Business owners are among the most suspicious, cynical bunch of people you’ll ever market to. They have learned to tune you out. They're so busy heading off impending catastrophes that they rigorously filter out any inputs that don't directly address their problems of the day.
Here’s an embarrassing example. Just before presenting a workshop on personal communication to a group of business owners, I sent the group leader a one-page outline citing my seven strategies. He forwarded the document to the group. So on workshop day I compressed my introductory remarks and jumped right into things. Then one entrepreneur stopped me cold. He asked what I was there to talk about.
I explained, it’s about those seven strategies. And he said, “what strategies?” "It was in the memo you got last week," I said. “Well, I didn't read it,” he said indignantly. “Did anyone else read it?”
He looked around the room. Not one entrepreneur put up their hand. Even the leader said, “I just skimmed it.”

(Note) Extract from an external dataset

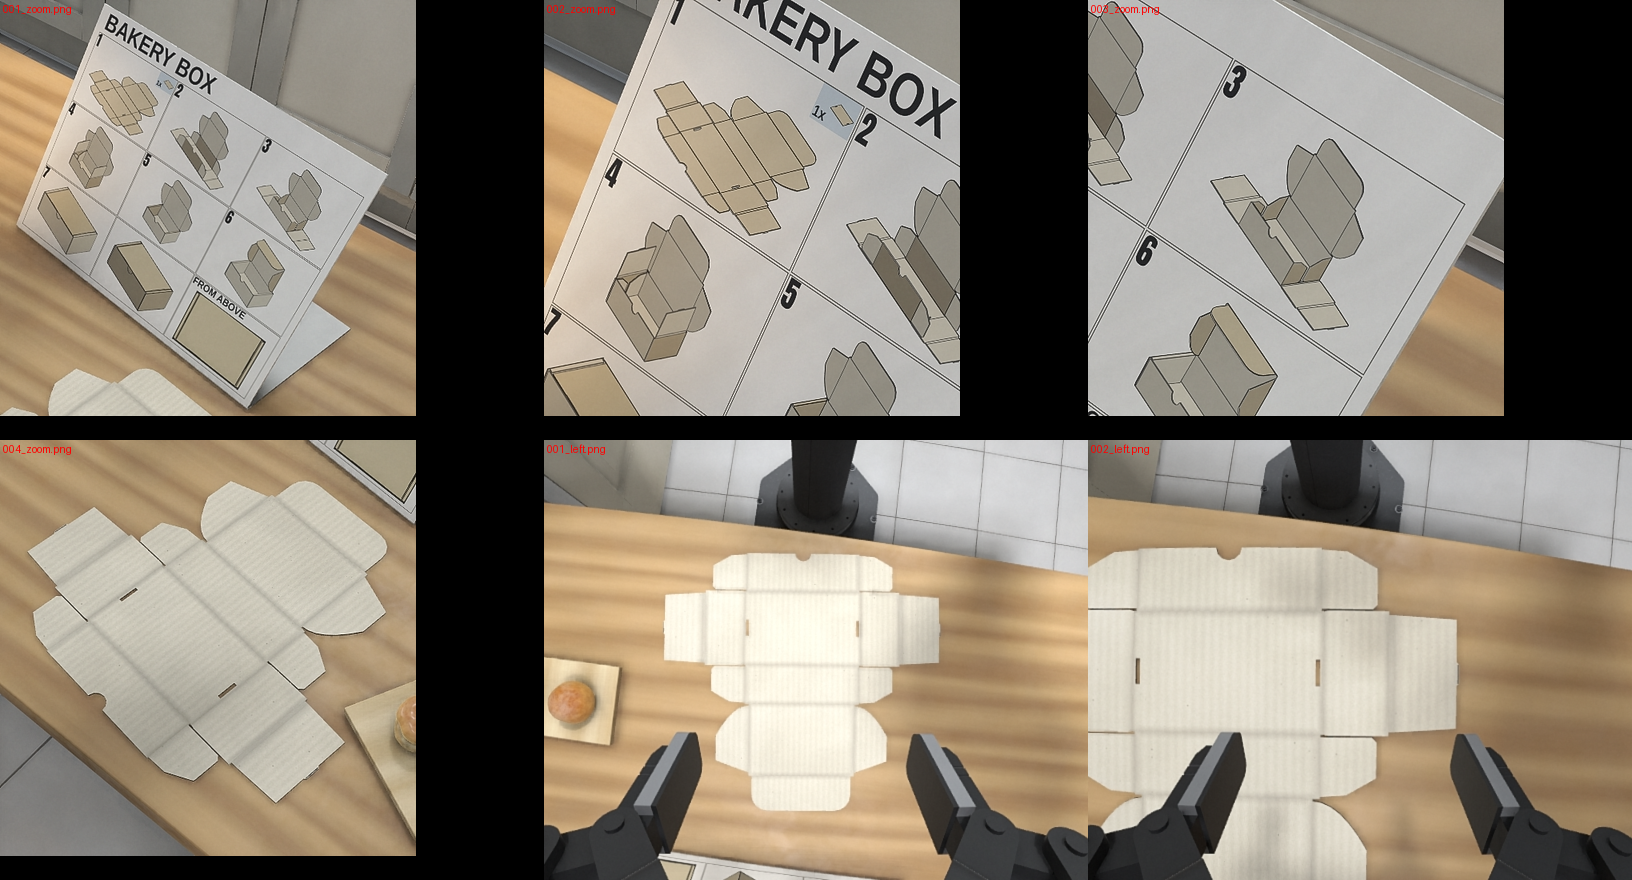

“We’re busy people,” said the first entrepreneur. He made it clear I had erred in assuming this group had read an email addressed to them about a meeting they’d be attending. And he was right. I had violated one of my own cardinal rules of communication. I had assumed my audience knew what I was talking about.
Many marketers make the same mistake. They assume their target market knows what business they're in. They assume their customers know what services they offer. They assume prospects understand the benefits of dealing with them.
Never take any of that for granted. You have to explain yourself, anew, every time. You have to explicitly describe the benefits you offer clients. Because they have no interest in knowing anything about you until you’ve proven you can help them. So they won't be listening until they need you - and when they do, you need to be speaking their language, not yours.
As they say in the shampoo business, "Lather. Rinse. Repeat."